Der Rückraumschütze, der vier Jahre in der Bundesliga für den THW Kiel auf Torjagd ging, verkörpert seit mehr als einem Jahrzehnt Weltklasse. Er hat mit Frankreich alles gewonnen, was es zu gewinnen gibt: Der 33-Jährige wurde zweimal Olympiasieger, viermal Weltmeister und dreimal Europameister. Er spielt für das Millionen-Ensemble von Paris St. Germain und die Franzosen sind vor allem dank Karabatic der Topfavorit auf den Titel.

Mikkel Hansen
Der Rückraumspieler aus Dänemark hat ebenfalls einige Meriten vorzuweisen. Zweimal (2011 und 2015) wurde der 29-Jährige zum Welt-Handballer gekürt. Mit den Dänen feierte Hansen 2012 EM-Gold und 2016 in Rio den Olympiasieg. Im Finale steuerte der wurfstarke Rechtshänder acht Tore zum Sieg gegen Frankreich bei und war damit maßgeblich am größten Erfolg seiner Karriere beteiligt. Bei der WM 2011 wurde er Torschützenkönig und zwei Jahre später zum besten Spieler des Turniers 2013 gewählt – beide Male gab es Silber.

Uwe Gensheimer
Der Kapitän der deutschen Mannschaft will endlich den großen Wurf landen. Beim sensationellen EM-Triumph 2016 fehlte der beste Linksaußen der Welt wegen einer Verletzung, die WM 2017 wurde zum persönlichen Alptraum. Der 31-Jährige musste den Tod seines Vaters verkraften und mit der DHB-Auswahl schied er schon im Achtelfinale aus. Die Tormaschine ist nach einer Ewigkeit bei den Rhein Neckar Löwen im letzten Jahr nach Paris gewechselt und hat als Torschützenkönig in der Champions League dort sofort gezündet. Gensheimer hat alle Wurfvarianten von außen drauf und ist zudem auch ein sicher Siebenmeterschütze, was gerade bei knappen Spielen enorm wichtig sein kann.

Domagoj Duvnjak
Der Regisseur vom deutschen Rekordmeister THW Kiel ist der Kopf des EM-Gastgebers. Nach einer Operation am maladen Knie und einer 8-monatigen Zwangspause ist er rechtzeitig fit geworden und soll Kroatien endlich zum ersten EM-Titel führen. Der Welt-Handballer von 2013 hat bisher drei Silbermedaillen (zweimal EM, einmal WM) sowie Olympia-Bronze in seinem Trophäenschrank. In der Rückraummitte glänzt der 29-jährige sowohl mit klugen Anspielen als auch als wurfgewaltiger Torschütze.

Sander Sagosen
Der Norweger, der bereits mit 18 in der Nationalmannschaft debütierte, gilt als das Mega-Talent im Welthandball schlechthin – ist aber schon längst mehr als das. Der 22-Jährige Rechtshänderist der Ausnahmespieler beim WM-Zweiten und nach seinem Wechsel im Sommer zu Paris Saint-Germain auch bei einem europäischen Topverein angekommen.

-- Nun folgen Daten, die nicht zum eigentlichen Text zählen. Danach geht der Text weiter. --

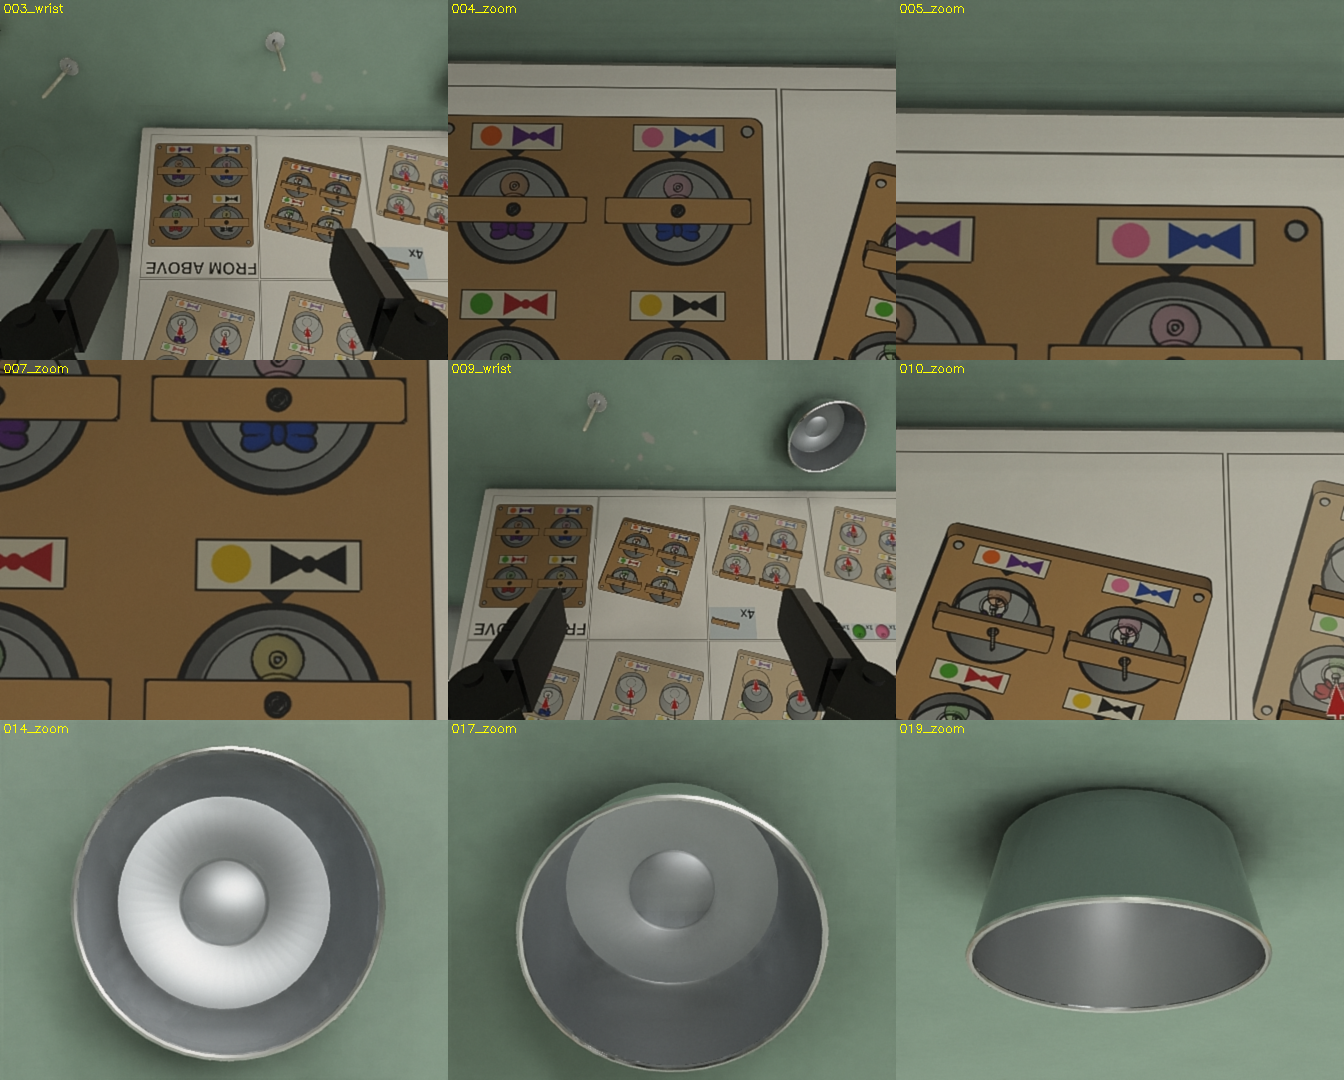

Er wird meist im Rückraum Mitte eingesetzt und soll von dort das Spiel der Skandinavier lenken und natürlich auch selbst als Torschütze in Erscheinung treten.

Alex Dujschebajew
Der 25 Jahre alte Spanier hat zweifelsfrei einige Gene seines Vaters Talant geerbt. Vorläufige Krönung seiner noch jungen Karriere – er debütierte am 3. Januar 2014 in der spanischen Nationalmannschaft – war im vergangenen Jahr der Champions-League-Triumph mit dem mazedonischen Topklub Vardar Skopje. Seit dieser Saison spielt er unter seinem Vater, der als zweifacher Welt-Handballer (1994 und 1996) seinem hochtalentierten Sohnemann zumindest in dieser Hinsicht noch etwas voraushat, in Polen bei KS Vive Kielce.

Kiril Lazarov
Schaut man sich die nackten Zahlen an, wird schnell klar, warum der Mazedonier zu den Großen des Welt-Handballs zählt. Keiner erzielte je mehr Tore bei einer Weltmeisterschaft (92 bei der WM 2009 in Kroatien) als der Rückraum-Shooter vom französischen Club HBC Nantes. Und auch bei einer EM traf keiner häufiger als der Linkshänder, der bei der EM 2012 in Serbien 61 Tore erzielte. Mittlerweile ist Lazarov zwar schon 37 Jahre alt, aber immer noch der Kopf und Torjäger Nummer eins seiner Mannschaft, die ja in der Vorrunde auch gegen Deutschland ran muss.